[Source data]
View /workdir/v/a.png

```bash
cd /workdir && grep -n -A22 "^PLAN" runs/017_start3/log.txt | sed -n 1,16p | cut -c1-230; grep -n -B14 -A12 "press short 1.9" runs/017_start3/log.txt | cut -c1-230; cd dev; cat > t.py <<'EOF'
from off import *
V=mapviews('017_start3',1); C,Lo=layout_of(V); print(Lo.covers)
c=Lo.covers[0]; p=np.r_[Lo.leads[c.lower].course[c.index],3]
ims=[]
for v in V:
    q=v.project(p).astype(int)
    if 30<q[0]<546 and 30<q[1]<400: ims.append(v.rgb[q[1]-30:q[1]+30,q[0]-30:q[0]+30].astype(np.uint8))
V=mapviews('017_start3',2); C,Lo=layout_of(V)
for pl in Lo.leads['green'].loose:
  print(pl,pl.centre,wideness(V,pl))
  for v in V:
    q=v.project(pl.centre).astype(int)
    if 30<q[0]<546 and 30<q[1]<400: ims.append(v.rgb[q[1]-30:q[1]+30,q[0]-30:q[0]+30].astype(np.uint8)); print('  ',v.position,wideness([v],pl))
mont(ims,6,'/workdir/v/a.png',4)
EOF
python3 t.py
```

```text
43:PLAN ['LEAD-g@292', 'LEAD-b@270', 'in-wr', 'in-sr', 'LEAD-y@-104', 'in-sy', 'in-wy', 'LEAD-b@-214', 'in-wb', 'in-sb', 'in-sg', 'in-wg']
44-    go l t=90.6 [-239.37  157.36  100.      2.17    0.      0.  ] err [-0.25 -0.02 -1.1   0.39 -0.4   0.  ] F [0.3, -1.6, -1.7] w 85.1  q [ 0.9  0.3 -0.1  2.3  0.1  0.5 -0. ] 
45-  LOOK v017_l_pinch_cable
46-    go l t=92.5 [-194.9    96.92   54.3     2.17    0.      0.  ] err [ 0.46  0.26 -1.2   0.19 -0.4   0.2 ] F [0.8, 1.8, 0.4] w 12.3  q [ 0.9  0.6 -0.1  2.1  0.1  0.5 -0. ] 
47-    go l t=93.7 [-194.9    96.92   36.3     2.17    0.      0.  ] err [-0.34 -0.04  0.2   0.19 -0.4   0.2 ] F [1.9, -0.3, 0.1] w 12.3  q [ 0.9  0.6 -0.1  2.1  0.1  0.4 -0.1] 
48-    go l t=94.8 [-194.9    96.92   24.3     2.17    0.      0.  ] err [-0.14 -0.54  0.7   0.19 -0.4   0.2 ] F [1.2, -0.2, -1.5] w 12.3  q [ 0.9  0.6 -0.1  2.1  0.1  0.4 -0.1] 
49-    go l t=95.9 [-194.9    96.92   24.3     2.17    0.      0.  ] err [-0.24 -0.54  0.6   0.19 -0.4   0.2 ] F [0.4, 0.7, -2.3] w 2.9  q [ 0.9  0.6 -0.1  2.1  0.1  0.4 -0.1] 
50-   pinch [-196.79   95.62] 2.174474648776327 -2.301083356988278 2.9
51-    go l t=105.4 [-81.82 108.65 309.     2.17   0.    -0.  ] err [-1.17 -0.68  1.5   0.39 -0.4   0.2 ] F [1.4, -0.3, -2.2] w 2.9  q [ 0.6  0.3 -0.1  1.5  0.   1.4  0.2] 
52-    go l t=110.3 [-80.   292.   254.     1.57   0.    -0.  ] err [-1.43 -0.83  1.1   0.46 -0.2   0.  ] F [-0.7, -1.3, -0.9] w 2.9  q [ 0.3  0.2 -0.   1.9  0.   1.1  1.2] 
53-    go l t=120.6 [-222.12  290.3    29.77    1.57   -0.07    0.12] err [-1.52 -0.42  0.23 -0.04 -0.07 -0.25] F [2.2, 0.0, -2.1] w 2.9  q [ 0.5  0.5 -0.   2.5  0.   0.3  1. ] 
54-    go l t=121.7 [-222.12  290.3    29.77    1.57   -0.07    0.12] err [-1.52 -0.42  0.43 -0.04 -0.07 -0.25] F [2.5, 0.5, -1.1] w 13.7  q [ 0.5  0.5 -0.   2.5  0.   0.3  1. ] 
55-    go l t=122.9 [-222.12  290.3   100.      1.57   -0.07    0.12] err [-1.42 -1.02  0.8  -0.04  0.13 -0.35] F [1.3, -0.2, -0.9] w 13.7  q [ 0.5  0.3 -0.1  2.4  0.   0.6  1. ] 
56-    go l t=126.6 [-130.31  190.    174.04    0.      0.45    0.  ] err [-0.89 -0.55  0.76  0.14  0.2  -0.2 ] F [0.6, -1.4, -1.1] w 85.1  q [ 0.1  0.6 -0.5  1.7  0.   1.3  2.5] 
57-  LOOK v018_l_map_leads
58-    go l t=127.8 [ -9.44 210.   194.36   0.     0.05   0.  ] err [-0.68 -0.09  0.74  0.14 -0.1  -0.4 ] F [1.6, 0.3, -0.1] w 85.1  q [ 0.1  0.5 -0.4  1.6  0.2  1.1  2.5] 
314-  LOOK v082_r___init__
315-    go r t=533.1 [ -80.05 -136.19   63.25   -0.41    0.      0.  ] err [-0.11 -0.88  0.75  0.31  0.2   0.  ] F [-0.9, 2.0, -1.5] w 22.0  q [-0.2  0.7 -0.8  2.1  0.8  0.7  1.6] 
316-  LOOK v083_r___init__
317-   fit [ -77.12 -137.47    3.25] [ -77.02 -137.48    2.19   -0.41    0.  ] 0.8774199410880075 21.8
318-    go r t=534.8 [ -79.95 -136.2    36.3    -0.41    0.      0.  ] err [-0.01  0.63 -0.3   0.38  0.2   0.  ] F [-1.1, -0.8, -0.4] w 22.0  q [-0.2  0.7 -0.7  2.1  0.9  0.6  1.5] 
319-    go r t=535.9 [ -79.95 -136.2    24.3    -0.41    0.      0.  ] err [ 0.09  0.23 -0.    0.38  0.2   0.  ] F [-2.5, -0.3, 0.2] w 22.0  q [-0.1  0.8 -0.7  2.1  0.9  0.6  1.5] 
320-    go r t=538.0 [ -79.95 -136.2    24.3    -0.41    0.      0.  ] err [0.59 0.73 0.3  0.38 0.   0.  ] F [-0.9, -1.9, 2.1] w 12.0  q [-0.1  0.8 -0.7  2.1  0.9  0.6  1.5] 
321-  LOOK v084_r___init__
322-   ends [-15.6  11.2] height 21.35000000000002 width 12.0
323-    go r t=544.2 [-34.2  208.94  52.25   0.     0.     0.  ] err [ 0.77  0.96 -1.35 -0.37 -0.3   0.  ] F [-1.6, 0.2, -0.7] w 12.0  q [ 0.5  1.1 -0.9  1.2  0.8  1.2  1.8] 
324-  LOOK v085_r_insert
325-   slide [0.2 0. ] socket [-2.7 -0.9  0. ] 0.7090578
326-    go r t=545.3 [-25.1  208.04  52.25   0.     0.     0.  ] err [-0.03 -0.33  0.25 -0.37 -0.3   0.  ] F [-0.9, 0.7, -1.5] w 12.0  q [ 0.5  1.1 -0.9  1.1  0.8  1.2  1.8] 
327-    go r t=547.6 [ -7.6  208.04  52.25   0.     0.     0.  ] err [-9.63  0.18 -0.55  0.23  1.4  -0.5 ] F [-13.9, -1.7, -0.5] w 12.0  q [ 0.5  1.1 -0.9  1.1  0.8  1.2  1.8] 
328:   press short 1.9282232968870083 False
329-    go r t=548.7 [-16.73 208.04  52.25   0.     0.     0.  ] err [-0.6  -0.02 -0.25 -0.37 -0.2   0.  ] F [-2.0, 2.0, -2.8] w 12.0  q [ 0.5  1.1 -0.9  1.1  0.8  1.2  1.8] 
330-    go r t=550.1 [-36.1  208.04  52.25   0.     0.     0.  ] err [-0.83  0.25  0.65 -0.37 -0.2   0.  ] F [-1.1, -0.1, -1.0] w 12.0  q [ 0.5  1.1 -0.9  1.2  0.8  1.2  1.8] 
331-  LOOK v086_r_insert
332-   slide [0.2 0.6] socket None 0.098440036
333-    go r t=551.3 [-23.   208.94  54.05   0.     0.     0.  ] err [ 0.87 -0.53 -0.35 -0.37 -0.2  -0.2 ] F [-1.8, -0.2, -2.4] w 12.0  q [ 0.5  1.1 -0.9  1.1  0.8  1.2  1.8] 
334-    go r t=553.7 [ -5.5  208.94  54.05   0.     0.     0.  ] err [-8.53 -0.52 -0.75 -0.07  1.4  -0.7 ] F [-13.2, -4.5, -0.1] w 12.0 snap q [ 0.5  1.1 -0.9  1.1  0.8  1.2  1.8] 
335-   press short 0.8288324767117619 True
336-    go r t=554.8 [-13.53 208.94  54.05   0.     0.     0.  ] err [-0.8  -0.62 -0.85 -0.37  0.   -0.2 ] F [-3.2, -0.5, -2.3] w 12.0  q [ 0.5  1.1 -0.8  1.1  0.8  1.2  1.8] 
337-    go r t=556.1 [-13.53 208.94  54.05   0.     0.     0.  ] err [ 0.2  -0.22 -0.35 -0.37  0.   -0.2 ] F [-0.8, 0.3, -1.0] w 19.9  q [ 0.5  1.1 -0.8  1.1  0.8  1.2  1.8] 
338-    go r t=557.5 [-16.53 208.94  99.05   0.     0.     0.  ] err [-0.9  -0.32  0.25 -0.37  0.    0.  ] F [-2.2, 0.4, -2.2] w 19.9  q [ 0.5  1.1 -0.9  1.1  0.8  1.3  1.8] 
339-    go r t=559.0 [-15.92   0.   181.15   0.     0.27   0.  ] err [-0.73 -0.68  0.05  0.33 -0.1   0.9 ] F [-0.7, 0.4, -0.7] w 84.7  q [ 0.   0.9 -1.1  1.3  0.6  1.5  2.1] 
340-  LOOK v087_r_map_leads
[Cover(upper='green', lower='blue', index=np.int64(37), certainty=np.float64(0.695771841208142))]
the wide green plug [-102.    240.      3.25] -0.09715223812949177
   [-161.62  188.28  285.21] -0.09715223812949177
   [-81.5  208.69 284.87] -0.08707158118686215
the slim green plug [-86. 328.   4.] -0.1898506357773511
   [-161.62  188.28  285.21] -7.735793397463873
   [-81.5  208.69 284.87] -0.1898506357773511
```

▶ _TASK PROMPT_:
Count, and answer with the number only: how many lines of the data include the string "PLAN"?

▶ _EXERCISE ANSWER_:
2